Im Talgrund sind die früheren Wege mit Gras überwachsen
Hier sollen einst 25 Häuser gestanden sein
Die alten Brückenpfeiler und der mit Steinplatten am Grund ausgelegte Bach
Im zweiten Weltkrieg fand das rege Treiben allerdings ein jähes Ende. Als sich die Deutschen im Herbst 1944 im Norden vor den vorrückenden Russen zurückzogen, wurde die Bevölkerung der Finnmark evakuiert und in den Süden transportiert. Und die Häuser wurden niedergebrannt. So auch in der Finnkongkeila. Und nach dem Krieg erklärte die norwegischen Regierung die Bucht zum Naturschutzgebiet und verbot eine Wiederbesiedelung. Auf Dauer wäre es dort wohl auch zu gefährlich gewesen, wegen des Steinschlags, erklärt Jan Erik Raanes, Leiter des Lokalmuseums in der Ortschaft Gamvik. Außerdem hätte man dann eine Straße dorthin bauen müssen, und das wäre wegen der Lage der Bucht wohl zu teuer und aufwendig gewesen.
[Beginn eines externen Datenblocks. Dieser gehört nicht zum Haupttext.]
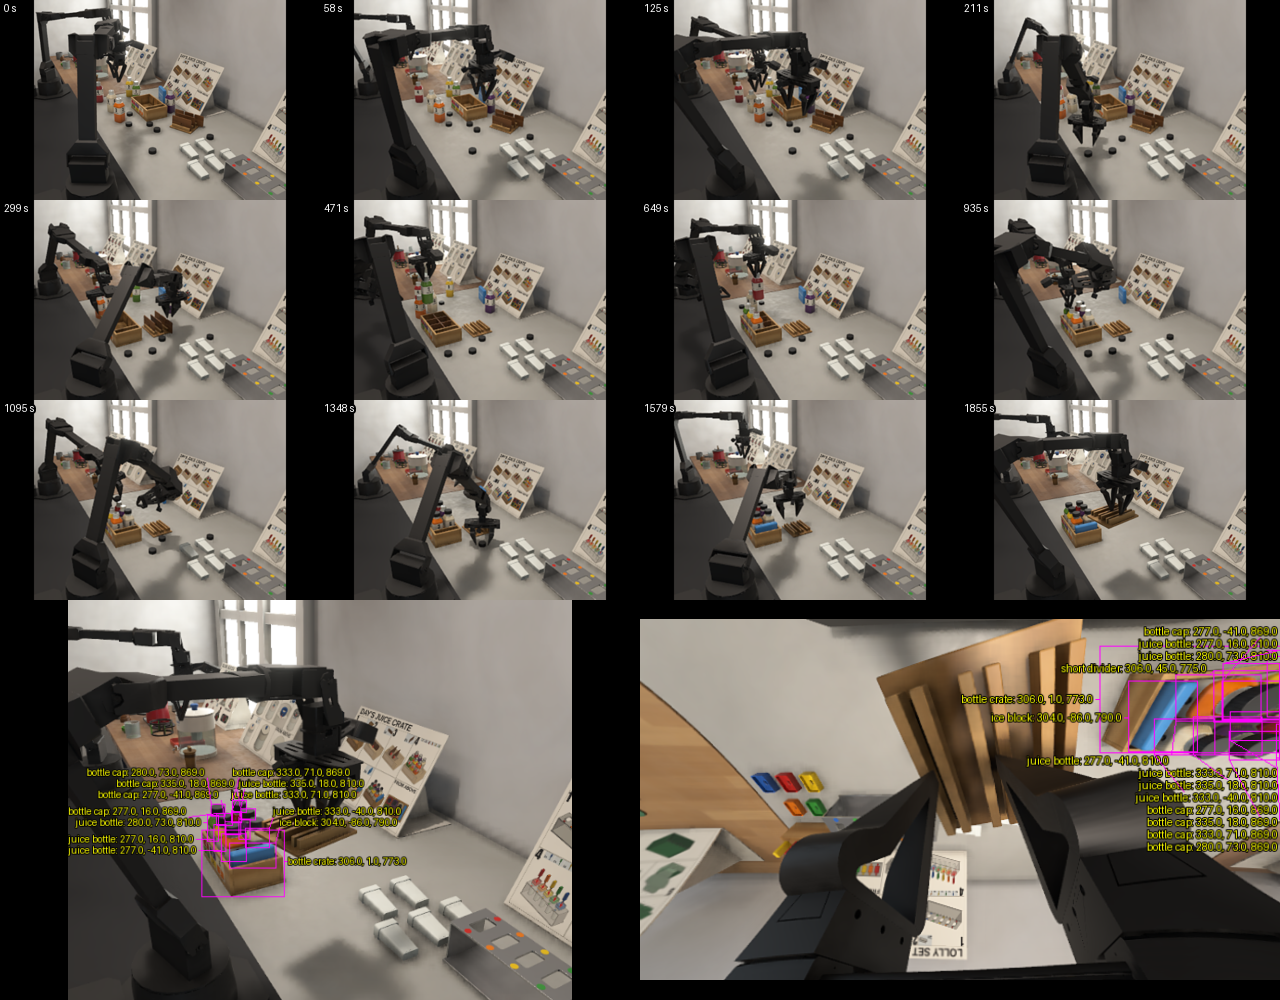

Doch im Bewusstsein der Lokalbevölkerung ist die Finnkongkeila weiterhin stark verankert. Es gibt kaum einen, der nicht Geschichten von dort zu berichten weiß. Meine Freunde in Berlevåg (auf der Varangerhalbinsel) erzählten mir, dass einmal sogar US-Amerikaner ins Dorf gekommen seien und einen Skipper gesucht hätten, der sie von Berlevåg über den Tanafjord zur Finnkongkeila bringen sollte. Sie waren Nachfahren von Auswanderern, die einst an diesem Ort gewohnt hatte. Leider war damals – wie des öfteren hier – die See zu stürmisch für einen sicheren Landgang. Und der Weg übers Fjell, den ich gewählt habe, ist den meisten wohl zu lang und beschwerlich.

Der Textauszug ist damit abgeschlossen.